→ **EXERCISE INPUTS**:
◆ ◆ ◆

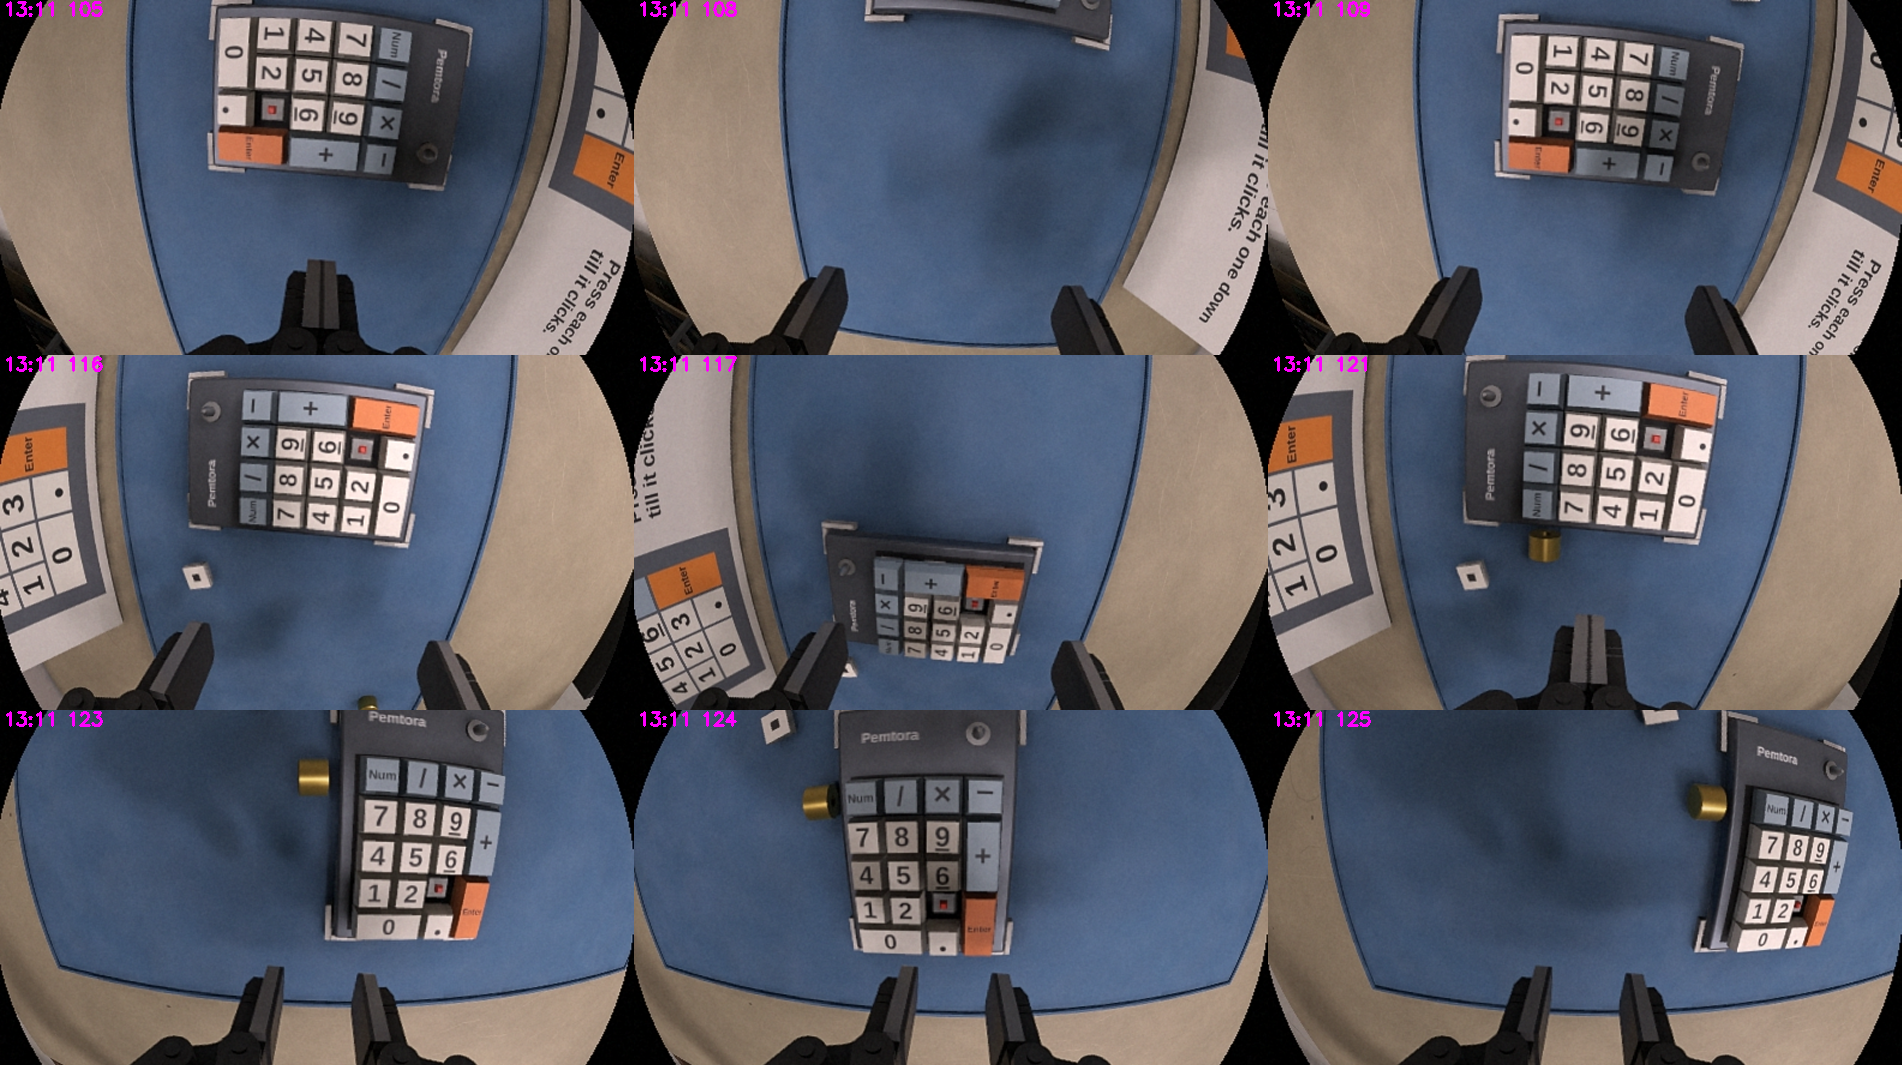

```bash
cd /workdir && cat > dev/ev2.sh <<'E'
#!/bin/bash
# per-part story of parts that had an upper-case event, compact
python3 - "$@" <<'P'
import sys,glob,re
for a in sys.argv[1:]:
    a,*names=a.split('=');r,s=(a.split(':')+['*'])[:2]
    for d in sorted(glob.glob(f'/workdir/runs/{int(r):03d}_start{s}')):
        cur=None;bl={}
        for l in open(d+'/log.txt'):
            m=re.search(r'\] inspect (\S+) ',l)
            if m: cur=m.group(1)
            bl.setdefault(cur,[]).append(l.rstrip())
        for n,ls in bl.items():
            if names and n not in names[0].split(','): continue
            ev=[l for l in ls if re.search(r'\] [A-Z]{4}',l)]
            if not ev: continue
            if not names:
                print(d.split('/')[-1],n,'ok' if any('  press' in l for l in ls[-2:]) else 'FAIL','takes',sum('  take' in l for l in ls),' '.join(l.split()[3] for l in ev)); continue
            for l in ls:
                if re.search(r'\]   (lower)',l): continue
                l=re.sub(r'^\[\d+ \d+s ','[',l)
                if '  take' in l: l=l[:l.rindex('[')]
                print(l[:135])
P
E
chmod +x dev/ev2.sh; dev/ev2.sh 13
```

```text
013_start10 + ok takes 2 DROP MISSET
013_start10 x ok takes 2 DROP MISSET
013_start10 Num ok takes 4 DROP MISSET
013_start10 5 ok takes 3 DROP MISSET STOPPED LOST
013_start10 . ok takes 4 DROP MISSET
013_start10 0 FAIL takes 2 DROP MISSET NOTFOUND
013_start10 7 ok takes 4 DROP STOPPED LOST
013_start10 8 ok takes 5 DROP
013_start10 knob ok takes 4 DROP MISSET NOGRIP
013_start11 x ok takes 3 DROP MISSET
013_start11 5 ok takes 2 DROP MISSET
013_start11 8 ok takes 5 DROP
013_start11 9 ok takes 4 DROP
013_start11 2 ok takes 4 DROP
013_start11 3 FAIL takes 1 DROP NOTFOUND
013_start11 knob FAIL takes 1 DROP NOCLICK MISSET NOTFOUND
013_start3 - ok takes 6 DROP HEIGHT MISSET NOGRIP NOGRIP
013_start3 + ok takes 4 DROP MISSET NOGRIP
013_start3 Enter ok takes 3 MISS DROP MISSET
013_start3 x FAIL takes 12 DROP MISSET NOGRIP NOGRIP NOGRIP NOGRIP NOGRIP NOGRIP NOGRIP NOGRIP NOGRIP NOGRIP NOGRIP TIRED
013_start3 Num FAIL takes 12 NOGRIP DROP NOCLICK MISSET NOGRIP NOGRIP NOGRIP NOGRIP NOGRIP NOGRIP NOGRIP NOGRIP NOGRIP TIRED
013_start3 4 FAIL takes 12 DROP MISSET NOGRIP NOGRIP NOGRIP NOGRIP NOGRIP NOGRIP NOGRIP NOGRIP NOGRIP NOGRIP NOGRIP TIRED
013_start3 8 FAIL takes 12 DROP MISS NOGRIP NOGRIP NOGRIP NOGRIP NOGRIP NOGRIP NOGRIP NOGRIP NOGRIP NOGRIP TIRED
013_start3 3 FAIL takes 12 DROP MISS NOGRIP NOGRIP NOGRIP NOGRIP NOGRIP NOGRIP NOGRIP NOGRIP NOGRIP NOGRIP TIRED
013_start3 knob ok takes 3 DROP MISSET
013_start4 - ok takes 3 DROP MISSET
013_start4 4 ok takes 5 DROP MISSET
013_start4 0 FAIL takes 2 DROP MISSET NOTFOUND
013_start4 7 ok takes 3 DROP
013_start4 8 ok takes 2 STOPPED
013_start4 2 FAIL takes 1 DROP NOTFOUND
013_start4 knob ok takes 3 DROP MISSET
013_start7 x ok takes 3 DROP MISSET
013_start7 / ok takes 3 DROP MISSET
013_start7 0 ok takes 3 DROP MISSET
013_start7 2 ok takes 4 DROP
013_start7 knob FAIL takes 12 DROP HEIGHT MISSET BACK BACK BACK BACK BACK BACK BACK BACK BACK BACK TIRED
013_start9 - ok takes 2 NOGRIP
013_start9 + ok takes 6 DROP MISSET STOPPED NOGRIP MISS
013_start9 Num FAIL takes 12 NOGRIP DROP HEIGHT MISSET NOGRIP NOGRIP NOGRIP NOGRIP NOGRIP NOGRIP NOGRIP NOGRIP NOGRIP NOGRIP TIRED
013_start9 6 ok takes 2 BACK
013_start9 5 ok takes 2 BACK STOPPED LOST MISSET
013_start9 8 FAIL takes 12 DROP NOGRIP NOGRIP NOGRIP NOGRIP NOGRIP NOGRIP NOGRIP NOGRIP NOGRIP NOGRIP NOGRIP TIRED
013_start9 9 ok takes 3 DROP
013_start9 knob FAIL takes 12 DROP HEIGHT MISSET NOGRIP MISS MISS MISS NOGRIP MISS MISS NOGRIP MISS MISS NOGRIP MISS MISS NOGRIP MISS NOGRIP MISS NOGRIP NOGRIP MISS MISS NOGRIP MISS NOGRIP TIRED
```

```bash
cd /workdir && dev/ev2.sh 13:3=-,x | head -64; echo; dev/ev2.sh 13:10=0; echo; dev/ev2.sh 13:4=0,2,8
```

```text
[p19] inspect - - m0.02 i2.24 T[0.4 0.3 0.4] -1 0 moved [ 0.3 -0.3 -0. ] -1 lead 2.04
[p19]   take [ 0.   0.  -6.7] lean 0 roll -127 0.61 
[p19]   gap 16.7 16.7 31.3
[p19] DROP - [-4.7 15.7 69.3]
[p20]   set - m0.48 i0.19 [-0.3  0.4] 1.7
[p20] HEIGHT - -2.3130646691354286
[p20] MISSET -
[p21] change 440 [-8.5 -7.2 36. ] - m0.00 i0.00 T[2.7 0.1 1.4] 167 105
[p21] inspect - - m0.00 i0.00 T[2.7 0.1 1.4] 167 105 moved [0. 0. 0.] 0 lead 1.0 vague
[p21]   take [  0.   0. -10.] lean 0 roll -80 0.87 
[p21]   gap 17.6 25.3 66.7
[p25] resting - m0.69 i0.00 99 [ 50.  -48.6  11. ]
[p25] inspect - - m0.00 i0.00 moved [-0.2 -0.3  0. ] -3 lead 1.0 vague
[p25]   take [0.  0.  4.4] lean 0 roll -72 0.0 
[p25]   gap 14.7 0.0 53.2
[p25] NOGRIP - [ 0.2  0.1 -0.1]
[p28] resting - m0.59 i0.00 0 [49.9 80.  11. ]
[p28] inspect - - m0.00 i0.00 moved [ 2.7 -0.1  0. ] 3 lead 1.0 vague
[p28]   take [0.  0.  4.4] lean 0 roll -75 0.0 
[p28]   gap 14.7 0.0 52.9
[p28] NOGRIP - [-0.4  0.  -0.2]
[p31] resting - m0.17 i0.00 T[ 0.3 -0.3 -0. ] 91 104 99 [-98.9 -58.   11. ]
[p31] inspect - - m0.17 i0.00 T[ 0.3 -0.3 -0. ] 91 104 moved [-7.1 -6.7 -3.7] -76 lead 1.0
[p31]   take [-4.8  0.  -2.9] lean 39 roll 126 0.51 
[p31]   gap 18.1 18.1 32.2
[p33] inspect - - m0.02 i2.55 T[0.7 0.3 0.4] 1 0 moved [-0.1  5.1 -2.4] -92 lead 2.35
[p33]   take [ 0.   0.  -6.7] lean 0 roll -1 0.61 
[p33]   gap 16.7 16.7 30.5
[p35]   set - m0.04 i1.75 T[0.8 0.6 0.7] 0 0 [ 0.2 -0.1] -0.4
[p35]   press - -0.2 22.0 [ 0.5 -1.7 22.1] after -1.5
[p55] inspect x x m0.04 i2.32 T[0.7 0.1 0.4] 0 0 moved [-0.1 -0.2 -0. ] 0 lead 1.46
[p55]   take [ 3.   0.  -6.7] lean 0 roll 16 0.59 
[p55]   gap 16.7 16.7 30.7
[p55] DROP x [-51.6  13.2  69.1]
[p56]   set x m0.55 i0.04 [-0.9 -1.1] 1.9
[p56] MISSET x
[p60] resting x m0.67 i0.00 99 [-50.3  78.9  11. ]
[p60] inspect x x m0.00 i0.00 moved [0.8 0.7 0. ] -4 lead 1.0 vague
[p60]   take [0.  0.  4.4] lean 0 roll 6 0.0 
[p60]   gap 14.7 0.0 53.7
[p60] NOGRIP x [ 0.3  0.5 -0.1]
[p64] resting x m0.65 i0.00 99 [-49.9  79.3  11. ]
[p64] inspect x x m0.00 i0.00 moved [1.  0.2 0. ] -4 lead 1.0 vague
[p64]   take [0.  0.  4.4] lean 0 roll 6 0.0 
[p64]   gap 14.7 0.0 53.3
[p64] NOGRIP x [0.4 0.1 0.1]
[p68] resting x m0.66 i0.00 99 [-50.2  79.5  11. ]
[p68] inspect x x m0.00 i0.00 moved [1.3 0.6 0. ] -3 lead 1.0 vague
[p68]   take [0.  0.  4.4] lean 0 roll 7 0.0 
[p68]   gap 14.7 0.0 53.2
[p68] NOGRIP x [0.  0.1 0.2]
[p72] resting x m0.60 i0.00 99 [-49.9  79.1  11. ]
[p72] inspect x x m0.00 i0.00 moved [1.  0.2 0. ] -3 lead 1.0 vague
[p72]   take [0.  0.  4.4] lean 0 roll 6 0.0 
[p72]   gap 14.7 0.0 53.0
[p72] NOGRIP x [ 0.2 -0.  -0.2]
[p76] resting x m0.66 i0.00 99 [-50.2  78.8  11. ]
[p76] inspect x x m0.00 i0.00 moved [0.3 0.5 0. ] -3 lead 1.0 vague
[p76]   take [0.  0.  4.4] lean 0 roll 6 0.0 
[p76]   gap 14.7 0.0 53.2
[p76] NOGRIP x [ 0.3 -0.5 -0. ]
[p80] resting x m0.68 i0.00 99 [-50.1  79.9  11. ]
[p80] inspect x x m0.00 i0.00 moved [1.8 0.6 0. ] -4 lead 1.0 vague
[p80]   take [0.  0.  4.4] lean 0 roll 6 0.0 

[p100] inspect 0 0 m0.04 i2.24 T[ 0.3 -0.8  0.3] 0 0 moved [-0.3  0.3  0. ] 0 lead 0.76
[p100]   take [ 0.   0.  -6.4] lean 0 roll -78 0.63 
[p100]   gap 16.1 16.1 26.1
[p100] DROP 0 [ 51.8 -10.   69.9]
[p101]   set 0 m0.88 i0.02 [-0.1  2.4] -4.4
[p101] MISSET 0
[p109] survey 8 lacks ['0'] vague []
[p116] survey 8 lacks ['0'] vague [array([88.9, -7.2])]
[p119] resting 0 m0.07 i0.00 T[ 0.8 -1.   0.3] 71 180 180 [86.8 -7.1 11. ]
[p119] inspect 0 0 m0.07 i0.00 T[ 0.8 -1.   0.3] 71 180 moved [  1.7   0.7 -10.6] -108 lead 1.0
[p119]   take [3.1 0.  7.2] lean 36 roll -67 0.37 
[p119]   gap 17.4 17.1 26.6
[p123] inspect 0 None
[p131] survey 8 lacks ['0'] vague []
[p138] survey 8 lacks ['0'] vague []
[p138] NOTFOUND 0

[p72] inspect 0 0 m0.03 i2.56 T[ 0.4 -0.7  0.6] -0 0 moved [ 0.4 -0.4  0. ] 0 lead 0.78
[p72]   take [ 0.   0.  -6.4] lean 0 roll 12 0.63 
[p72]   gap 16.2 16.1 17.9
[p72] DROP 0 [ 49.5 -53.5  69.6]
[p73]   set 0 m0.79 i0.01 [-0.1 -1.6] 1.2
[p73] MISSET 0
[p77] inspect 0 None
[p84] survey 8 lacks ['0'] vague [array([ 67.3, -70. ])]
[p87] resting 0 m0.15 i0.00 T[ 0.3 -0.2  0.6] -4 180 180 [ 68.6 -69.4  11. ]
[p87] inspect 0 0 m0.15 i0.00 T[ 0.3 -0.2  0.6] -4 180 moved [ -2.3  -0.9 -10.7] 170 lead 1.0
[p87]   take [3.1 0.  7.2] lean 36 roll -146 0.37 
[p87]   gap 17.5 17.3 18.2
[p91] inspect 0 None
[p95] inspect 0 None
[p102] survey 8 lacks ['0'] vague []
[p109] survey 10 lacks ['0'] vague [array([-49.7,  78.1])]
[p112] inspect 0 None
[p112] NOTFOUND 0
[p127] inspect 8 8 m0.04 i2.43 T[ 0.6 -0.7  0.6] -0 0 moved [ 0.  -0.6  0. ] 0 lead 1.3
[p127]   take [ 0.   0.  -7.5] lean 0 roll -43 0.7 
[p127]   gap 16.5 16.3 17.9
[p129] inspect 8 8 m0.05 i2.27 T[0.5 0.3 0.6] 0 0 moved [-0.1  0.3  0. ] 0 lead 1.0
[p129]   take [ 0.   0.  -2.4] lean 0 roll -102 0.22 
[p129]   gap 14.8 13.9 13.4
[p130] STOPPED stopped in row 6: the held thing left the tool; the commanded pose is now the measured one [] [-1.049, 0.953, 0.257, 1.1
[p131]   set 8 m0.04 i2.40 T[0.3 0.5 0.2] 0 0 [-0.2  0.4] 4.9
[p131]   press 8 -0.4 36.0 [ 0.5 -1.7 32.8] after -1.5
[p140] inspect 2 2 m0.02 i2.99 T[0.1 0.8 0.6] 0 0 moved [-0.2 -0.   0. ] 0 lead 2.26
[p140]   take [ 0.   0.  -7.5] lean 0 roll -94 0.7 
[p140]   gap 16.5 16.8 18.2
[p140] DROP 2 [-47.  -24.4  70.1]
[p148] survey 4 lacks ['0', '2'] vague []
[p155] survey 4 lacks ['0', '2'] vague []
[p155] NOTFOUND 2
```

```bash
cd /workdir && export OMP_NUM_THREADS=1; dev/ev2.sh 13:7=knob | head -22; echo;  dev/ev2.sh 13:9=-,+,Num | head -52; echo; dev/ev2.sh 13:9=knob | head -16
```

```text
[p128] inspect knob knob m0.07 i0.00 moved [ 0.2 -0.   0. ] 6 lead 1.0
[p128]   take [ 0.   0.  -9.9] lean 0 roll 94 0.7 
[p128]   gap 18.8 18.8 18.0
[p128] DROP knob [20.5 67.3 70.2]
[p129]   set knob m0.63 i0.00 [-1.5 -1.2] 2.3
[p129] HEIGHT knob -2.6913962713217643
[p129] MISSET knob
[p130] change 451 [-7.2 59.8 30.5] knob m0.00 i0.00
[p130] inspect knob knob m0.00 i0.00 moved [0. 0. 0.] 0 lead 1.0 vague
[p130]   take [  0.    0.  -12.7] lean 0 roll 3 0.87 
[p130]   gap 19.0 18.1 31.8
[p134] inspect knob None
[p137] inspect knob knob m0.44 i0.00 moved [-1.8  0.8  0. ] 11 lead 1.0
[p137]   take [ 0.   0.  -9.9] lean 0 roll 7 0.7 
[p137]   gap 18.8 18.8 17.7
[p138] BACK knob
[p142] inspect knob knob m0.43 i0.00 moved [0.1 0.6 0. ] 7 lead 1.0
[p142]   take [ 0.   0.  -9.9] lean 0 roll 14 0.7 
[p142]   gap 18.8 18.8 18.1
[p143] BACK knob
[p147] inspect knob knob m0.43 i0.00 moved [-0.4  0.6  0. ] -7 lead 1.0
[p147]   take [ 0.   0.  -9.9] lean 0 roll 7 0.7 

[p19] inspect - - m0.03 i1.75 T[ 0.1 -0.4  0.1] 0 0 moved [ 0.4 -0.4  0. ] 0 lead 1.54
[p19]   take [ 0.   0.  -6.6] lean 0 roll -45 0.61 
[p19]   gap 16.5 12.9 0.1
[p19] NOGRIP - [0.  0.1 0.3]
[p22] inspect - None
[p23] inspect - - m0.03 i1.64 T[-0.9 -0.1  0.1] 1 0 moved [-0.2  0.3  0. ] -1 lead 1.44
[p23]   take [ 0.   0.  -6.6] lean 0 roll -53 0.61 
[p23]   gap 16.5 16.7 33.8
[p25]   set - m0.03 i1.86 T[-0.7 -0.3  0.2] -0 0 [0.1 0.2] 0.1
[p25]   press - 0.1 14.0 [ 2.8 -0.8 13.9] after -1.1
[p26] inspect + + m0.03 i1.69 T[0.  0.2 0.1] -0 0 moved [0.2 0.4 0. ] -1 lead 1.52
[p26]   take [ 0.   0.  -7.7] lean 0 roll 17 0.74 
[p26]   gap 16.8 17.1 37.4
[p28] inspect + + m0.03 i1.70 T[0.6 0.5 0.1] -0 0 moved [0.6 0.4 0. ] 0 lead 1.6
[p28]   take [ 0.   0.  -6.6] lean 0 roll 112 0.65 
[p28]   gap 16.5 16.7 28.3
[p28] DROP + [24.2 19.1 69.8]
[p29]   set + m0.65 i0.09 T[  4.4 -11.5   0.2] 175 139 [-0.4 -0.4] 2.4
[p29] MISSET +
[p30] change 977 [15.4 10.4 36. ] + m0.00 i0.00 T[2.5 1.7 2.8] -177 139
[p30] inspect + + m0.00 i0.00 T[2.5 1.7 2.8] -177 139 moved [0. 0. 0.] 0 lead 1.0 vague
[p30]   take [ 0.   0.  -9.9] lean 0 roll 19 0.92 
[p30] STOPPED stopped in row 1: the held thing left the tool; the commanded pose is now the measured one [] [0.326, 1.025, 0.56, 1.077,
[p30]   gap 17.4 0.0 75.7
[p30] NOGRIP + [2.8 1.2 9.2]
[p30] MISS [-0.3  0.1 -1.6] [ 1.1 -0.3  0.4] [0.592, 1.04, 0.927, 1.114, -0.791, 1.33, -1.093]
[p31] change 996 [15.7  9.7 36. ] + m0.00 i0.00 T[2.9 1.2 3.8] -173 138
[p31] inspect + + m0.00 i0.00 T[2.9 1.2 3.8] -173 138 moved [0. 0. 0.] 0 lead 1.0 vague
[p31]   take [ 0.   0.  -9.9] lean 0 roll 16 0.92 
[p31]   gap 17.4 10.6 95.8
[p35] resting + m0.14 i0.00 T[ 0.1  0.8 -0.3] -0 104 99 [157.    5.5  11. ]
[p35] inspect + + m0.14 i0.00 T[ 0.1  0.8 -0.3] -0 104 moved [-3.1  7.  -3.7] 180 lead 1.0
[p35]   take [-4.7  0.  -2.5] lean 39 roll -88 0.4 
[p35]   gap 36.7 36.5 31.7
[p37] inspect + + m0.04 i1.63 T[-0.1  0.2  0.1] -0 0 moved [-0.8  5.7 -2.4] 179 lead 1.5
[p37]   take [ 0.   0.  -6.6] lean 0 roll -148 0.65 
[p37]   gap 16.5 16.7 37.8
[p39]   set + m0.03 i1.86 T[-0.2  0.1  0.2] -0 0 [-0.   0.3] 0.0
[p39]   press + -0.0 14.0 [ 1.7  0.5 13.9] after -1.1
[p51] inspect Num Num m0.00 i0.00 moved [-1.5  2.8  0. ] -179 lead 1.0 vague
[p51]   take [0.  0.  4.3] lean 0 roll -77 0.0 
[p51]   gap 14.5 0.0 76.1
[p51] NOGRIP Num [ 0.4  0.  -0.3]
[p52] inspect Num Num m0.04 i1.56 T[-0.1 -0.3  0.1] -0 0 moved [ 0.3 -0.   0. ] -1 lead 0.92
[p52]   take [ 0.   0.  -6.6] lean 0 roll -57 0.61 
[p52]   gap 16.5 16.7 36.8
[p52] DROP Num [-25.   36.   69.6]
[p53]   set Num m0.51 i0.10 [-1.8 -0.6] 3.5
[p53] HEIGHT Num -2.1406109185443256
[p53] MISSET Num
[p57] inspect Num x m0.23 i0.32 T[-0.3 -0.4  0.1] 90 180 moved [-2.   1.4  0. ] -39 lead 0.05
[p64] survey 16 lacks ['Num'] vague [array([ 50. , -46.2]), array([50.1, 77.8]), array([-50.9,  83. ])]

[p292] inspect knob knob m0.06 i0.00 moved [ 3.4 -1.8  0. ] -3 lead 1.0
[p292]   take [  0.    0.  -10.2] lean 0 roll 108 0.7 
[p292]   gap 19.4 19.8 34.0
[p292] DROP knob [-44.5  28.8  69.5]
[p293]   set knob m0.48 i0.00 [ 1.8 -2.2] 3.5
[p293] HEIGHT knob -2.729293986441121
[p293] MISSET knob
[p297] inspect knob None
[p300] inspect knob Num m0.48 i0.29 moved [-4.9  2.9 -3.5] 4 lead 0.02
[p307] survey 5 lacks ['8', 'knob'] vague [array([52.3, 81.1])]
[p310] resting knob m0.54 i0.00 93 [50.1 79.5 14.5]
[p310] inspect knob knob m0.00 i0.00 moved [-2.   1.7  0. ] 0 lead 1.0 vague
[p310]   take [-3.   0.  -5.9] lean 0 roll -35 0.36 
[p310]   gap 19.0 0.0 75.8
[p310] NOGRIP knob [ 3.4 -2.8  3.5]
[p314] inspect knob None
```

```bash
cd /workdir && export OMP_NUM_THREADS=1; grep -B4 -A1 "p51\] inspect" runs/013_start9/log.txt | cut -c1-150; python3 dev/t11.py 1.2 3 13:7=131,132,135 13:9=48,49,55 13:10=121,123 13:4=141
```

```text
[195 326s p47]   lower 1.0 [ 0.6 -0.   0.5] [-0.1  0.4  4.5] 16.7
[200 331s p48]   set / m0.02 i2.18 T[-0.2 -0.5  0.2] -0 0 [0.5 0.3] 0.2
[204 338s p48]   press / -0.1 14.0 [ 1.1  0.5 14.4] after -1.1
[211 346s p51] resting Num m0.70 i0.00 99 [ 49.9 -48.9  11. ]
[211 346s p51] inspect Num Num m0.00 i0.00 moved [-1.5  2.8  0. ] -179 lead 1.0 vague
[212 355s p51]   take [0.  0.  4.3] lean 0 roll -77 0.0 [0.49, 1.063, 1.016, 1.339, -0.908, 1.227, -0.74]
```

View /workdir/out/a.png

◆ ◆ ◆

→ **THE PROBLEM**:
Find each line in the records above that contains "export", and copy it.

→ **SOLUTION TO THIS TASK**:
cd /workdir && export OMP_NUM_THREADS=1; dev/ev2.sh 13:7=knob | head -22; echo;  dev/ev2.sh 13:9=-,+,Num | head -52; echo; dev/ev2.sh 13:9=knob | head -16
cd /workdir && export OMP_NUM_THREADS=1; grep -B4 -A1 "p51\] inspect" runs/013_start9/log.txt | cut -c1-150; python3 dev/t11.py 1.2 3 13:7=131,132,135 13:9=48,49,55 13:10=121,123 13:4=141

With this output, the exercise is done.